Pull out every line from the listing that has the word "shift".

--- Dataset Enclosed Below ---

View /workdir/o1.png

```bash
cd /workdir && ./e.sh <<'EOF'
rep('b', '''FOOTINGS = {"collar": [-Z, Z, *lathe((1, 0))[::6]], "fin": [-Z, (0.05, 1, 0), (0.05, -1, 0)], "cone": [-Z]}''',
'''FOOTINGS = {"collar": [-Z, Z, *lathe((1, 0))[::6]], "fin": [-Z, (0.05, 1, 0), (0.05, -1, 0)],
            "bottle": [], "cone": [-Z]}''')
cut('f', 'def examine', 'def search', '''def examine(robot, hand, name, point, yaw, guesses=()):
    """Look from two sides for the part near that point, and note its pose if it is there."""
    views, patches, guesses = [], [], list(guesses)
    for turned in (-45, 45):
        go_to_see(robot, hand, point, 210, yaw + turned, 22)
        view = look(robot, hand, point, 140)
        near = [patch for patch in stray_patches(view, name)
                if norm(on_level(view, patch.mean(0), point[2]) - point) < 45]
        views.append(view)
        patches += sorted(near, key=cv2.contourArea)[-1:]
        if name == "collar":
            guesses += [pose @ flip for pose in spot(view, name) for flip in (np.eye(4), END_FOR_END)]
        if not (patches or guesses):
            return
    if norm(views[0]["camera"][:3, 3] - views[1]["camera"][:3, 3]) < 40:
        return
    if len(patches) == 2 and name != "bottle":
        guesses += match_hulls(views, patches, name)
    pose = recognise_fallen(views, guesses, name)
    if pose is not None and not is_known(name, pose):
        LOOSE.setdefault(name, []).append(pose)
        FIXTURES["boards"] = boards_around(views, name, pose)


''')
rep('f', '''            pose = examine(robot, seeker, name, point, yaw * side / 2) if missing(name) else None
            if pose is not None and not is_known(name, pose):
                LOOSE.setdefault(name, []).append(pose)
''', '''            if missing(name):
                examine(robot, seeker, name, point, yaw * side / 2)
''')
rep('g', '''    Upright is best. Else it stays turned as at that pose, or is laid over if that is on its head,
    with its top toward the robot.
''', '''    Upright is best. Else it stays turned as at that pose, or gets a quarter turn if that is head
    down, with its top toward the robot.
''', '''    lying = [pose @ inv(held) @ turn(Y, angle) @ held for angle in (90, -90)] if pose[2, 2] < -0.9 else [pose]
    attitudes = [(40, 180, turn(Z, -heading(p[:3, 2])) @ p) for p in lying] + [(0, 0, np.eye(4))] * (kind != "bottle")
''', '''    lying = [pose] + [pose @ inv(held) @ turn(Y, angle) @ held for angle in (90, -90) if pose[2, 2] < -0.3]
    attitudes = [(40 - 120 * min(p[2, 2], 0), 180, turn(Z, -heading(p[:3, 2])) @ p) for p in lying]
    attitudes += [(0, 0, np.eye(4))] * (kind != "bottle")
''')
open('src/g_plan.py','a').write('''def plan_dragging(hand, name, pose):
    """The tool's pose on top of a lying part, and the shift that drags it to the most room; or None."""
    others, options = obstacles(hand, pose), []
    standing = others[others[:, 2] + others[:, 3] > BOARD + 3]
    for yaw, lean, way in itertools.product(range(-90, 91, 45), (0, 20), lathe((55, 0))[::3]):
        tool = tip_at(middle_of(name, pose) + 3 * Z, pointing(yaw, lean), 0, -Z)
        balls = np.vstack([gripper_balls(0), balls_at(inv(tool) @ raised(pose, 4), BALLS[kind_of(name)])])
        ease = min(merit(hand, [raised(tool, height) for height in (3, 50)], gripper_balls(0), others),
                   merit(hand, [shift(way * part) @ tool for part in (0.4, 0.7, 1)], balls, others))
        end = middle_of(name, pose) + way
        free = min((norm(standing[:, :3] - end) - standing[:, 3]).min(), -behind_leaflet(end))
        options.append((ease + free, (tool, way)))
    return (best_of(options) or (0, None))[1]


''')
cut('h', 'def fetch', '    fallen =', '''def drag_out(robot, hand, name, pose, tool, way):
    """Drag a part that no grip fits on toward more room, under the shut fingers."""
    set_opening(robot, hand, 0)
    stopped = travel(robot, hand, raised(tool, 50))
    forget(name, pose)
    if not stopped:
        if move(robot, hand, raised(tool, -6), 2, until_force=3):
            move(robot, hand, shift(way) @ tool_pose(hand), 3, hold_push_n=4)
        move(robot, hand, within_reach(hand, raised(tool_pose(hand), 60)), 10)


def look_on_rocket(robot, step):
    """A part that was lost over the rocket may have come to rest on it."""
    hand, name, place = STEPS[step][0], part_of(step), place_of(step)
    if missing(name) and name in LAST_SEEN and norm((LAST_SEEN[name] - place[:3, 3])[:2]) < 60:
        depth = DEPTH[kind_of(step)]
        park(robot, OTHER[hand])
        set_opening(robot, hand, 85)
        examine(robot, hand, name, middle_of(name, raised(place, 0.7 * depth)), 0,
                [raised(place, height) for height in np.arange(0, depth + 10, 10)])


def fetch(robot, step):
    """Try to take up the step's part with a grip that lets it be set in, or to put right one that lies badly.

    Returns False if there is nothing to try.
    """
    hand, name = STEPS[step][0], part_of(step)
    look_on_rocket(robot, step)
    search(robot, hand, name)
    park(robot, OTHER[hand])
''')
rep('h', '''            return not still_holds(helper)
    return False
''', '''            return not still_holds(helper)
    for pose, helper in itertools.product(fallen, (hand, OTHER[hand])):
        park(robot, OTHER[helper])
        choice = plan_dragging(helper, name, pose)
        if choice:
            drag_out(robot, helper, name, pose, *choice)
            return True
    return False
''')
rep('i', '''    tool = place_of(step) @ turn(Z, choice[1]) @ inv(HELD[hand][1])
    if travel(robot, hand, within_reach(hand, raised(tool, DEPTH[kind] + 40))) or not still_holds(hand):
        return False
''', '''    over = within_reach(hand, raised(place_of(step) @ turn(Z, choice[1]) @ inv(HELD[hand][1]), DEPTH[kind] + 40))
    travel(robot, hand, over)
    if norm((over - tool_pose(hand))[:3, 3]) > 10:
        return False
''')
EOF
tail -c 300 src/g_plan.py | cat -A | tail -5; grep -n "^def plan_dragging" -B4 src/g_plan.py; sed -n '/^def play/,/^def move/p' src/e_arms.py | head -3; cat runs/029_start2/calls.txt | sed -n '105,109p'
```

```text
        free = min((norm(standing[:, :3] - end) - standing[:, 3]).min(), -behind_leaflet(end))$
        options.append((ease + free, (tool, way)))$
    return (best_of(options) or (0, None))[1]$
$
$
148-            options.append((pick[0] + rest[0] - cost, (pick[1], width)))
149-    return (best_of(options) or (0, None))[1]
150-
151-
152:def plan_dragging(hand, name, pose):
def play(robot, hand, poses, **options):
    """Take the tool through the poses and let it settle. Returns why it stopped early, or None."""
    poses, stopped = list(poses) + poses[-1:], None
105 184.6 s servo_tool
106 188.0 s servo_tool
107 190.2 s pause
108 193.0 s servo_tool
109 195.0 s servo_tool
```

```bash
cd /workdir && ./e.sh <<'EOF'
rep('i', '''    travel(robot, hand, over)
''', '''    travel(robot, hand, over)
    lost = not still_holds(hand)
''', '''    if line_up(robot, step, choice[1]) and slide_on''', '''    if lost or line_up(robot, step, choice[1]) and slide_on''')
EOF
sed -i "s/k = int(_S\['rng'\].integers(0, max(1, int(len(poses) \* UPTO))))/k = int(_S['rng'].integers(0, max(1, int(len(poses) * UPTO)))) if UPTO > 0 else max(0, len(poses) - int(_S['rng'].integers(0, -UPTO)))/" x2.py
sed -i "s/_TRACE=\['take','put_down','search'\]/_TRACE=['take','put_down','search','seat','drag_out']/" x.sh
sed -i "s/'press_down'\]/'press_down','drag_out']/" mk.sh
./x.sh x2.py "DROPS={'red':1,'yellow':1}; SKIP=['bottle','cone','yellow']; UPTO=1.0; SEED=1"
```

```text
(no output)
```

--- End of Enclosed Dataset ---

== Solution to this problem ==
    """The tool's pose on top of a lying part, and the shift that drags it to the most room; or None."""
                   merit(hand, [shift(way * part) @ tool for part in (0.4, 0.7, 1)], balls, others))
            move(robot, hand, shift(way) @ tool_pose(hand), 3, hold_push_n=4)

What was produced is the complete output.